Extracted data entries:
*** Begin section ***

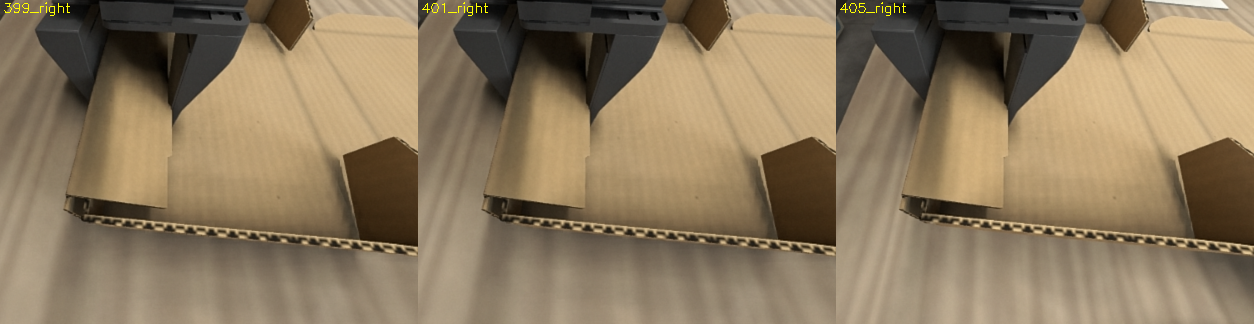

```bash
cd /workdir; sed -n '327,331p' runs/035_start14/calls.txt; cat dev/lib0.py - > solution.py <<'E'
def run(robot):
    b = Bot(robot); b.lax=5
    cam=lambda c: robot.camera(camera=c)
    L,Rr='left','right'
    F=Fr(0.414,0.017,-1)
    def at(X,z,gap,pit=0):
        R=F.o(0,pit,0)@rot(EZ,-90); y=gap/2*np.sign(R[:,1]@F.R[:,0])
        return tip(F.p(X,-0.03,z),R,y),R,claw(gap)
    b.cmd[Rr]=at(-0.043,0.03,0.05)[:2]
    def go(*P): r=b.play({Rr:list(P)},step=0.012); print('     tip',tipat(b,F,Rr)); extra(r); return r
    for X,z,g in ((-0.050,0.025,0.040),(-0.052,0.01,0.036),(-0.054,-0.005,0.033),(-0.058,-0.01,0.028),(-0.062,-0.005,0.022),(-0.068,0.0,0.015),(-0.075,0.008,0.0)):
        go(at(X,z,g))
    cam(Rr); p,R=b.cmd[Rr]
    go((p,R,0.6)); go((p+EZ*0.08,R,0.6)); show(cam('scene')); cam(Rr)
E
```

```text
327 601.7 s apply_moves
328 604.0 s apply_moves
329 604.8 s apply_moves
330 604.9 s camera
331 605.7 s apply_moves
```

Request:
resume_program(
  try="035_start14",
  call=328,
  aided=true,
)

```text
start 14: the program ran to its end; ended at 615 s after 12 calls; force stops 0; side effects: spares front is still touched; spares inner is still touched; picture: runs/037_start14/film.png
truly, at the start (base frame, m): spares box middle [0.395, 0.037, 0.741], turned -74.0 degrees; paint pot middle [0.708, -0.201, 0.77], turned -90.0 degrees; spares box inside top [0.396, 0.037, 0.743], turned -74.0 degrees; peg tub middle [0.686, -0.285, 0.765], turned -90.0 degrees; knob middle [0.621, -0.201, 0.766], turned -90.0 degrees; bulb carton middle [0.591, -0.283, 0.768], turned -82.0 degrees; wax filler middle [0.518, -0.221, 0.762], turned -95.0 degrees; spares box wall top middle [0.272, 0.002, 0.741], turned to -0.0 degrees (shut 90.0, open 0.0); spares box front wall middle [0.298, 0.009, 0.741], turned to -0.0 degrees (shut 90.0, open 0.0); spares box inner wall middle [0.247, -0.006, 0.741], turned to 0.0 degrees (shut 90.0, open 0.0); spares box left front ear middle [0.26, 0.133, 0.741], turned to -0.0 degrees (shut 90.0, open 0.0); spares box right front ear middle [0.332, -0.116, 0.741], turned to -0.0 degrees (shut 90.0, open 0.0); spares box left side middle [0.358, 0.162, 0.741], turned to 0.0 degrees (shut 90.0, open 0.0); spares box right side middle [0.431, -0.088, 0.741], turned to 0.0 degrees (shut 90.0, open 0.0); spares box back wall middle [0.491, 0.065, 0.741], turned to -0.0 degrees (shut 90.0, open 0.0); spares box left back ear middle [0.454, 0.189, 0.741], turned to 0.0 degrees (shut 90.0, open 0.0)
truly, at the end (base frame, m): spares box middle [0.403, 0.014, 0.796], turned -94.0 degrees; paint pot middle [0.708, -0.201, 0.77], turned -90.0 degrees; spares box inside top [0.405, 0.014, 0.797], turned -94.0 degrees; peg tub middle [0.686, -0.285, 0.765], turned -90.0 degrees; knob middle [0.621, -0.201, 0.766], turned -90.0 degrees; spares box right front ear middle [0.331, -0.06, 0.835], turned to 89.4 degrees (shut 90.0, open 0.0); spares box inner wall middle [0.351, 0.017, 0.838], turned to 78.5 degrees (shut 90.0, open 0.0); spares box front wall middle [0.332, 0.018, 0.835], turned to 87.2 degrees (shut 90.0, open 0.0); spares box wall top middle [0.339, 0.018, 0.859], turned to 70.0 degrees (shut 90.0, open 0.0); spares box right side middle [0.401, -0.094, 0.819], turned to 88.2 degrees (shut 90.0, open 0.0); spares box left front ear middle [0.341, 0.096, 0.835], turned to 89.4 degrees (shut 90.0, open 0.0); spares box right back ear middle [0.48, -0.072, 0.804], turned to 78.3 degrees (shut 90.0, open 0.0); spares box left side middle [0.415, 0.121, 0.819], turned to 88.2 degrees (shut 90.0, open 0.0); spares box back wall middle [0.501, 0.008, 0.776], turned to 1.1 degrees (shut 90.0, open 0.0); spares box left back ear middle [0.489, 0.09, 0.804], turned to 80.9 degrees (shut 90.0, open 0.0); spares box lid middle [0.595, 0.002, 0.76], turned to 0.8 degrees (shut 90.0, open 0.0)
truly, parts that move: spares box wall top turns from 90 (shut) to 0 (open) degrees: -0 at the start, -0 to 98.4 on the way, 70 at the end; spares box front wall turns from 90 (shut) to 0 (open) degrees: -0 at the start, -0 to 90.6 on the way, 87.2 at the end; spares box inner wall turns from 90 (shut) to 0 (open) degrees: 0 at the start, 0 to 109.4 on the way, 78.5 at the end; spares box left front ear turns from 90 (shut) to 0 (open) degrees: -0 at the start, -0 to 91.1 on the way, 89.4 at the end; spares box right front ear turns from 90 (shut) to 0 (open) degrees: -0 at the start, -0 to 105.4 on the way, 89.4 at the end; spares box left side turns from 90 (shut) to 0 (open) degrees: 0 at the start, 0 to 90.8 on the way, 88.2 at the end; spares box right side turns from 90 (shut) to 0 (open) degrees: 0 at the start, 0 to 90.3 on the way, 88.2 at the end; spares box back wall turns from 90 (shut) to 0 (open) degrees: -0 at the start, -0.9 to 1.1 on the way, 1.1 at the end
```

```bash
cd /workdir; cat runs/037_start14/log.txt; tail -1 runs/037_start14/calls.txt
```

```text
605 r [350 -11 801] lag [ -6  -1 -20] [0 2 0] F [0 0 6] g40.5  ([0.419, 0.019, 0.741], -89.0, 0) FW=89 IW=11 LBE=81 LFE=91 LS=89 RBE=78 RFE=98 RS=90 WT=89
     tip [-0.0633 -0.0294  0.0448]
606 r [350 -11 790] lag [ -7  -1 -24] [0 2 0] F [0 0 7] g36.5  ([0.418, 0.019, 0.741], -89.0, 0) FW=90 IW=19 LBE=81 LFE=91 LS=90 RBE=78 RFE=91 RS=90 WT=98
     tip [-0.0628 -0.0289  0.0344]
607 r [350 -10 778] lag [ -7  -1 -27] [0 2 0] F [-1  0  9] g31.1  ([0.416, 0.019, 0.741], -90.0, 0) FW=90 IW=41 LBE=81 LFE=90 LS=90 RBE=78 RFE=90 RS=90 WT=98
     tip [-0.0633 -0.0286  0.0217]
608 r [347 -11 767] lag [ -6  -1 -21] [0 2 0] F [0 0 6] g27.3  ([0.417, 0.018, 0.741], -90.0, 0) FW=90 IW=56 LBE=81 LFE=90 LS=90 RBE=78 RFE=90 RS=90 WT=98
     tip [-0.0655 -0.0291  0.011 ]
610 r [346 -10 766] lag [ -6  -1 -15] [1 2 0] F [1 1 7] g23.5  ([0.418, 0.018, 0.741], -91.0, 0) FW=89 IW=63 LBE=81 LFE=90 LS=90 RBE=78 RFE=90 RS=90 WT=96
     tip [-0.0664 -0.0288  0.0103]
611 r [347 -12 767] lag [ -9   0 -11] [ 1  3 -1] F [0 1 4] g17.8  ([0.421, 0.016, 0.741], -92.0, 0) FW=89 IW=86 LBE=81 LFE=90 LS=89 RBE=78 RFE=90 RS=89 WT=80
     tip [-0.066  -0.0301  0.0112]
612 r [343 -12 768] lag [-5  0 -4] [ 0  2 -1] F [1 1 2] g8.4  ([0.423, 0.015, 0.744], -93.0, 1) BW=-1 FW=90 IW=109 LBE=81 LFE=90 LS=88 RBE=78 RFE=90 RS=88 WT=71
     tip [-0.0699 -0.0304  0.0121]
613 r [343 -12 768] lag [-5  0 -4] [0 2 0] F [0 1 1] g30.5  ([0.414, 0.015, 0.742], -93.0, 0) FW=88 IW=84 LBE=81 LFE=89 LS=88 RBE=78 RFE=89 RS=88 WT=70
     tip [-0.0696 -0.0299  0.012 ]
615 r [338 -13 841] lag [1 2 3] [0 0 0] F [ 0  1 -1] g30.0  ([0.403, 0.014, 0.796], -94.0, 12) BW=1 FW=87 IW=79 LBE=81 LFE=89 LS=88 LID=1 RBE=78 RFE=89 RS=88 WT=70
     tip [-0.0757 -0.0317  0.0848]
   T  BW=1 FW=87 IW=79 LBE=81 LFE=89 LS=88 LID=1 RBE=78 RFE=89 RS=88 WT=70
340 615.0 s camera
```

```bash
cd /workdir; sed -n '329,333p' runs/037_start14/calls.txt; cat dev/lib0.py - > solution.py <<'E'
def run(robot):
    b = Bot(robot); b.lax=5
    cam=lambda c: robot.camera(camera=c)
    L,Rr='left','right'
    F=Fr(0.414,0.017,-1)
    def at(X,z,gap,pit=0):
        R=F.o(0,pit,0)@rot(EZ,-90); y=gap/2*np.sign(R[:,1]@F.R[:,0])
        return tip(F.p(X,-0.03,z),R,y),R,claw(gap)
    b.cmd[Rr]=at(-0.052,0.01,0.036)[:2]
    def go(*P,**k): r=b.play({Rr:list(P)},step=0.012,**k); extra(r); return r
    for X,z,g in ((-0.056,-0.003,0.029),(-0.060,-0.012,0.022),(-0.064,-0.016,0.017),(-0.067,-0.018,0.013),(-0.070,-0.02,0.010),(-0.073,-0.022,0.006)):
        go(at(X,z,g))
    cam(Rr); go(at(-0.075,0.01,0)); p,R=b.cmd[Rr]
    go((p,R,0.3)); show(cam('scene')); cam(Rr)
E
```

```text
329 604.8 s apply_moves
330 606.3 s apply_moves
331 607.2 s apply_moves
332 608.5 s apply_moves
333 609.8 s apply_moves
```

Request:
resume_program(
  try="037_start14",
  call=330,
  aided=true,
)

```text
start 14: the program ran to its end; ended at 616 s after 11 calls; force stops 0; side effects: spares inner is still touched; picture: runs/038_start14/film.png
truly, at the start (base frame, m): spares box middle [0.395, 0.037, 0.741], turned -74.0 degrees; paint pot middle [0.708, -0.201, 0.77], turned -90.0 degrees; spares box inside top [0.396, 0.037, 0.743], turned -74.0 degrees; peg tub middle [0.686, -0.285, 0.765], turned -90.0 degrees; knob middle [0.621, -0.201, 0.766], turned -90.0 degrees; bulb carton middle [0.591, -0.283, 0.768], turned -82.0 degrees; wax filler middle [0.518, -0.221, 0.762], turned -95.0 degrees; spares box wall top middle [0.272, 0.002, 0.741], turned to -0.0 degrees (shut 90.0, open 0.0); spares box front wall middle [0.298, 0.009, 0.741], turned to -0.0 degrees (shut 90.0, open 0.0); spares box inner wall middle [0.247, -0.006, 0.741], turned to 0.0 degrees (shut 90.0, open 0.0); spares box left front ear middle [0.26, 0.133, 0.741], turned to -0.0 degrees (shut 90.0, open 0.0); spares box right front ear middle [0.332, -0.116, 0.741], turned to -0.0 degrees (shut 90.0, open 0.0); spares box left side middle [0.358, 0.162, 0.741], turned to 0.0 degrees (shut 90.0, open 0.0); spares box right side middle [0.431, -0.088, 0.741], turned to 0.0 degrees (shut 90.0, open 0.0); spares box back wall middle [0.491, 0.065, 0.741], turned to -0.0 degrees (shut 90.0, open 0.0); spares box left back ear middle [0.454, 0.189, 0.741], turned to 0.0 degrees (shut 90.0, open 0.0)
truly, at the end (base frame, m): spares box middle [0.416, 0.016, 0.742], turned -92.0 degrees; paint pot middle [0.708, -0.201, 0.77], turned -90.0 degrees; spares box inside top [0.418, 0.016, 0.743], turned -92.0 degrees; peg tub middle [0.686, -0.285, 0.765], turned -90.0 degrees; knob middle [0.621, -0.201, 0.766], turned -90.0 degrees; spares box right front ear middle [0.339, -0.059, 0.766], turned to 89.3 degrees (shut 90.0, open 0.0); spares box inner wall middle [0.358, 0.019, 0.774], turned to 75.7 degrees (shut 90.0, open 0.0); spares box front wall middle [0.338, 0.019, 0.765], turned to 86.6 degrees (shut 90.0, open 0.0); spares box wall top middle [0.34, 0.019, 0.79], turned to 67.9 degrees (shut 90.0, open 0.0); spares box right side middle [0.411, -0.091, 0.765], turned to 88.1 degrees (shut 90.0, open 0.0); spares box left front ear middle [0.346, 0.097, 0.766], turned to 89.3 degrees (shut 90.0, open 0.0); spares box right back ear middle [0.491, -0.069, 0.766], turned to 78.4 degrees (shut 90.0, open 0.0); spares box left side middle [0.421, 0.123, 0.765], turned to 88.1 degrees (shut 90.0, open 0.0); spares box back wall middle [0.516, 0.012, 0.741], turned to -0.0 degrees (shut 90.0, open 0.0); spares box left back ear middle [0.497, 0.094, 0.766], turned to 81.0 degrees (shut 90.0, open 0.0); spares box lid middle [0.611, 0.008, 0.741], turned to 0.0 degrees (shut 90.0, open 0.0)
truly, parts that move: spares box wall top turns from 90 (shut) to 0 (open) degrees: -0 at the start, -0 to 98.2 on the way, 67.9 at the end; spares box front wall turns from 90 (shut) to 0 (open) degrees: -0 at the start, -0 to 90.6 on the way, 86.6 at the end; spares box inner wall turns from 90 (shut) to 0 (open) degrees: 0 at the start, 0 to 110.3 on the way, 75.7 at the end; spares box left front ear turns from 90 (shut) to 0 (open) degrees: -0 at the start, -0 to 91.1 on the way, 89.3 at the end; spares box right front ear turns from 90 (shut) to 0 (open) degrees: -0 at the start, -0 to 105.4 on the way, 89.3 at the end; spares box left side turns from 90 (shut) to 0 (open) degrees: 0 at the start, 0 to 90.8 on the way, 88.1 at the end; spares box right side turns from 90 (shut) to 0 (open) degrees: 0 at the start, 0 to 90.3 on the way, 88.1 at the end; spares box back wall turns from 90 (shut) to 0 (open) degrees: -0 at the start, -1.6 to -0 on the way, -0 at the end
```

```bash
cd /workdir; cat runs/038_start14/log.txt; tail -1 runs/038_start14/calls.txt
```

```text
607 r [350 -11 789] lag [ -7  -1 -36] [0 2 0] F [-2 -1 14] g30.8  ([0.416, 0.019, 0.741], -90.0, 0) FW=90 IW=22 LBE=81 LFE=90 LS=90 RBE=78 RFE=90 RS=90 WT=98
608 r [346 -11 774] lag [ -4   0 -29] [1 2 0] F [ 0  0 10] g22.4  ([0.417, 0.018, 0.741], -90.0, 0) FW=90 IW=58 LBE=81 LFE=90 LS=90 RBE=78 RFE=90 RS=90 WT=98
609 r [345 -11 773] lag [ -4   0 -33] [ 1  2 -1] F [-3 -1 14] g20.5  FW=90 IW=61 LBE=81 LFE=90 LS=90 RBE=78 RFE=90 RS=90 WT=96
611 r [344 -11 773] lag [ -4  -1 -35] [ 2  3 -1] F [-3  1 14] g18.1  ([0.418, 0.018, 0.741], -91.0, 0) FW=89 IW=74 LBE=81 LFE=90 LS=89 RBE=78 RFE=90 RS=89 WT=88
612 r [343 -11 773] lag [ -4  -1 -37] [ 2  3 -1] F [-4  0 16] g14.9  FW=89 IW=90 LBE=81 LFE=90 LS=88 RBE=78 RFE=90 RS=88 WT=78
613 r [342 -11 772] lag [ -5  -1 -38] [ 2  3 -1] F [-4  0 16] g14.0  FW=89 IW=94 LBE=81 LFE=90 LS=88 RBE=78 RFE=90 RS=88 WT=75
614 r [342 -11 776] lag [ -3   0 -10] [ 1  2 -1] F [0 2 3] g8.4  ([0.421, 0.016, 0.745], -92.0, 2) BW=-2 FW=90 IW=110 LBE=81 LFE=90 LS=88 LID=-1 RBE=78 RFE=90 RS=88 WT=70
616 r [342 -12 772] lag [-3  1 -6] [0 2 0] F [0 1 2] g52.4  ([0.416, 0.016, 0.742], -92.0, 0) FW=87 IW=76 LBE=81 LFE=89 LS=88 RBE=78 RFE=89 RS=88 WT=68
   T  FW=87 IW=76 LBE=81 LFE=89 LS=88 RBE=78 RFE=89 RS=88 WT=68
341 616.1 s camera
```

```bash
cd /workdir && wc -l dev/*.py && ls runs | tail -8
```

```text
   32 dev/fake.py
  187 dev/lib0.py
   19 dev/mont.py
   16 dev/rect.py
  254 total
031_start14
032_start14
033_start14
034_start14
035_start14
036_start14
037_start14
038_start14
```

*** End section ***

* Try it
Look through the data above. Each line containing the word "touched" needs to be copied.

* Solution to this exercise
start 14: the program ran to its end; ended at 615 s after 12 calls; force stops 0; side effects: spares front is still touched; spares inner is still touched; picture: runs/037_start14/film.png
start 14: the program ran to its end; ended at 616 s after 11 calls; force stops 0; side effects: spares inner is still touched; picture: runs/038_start14/film.png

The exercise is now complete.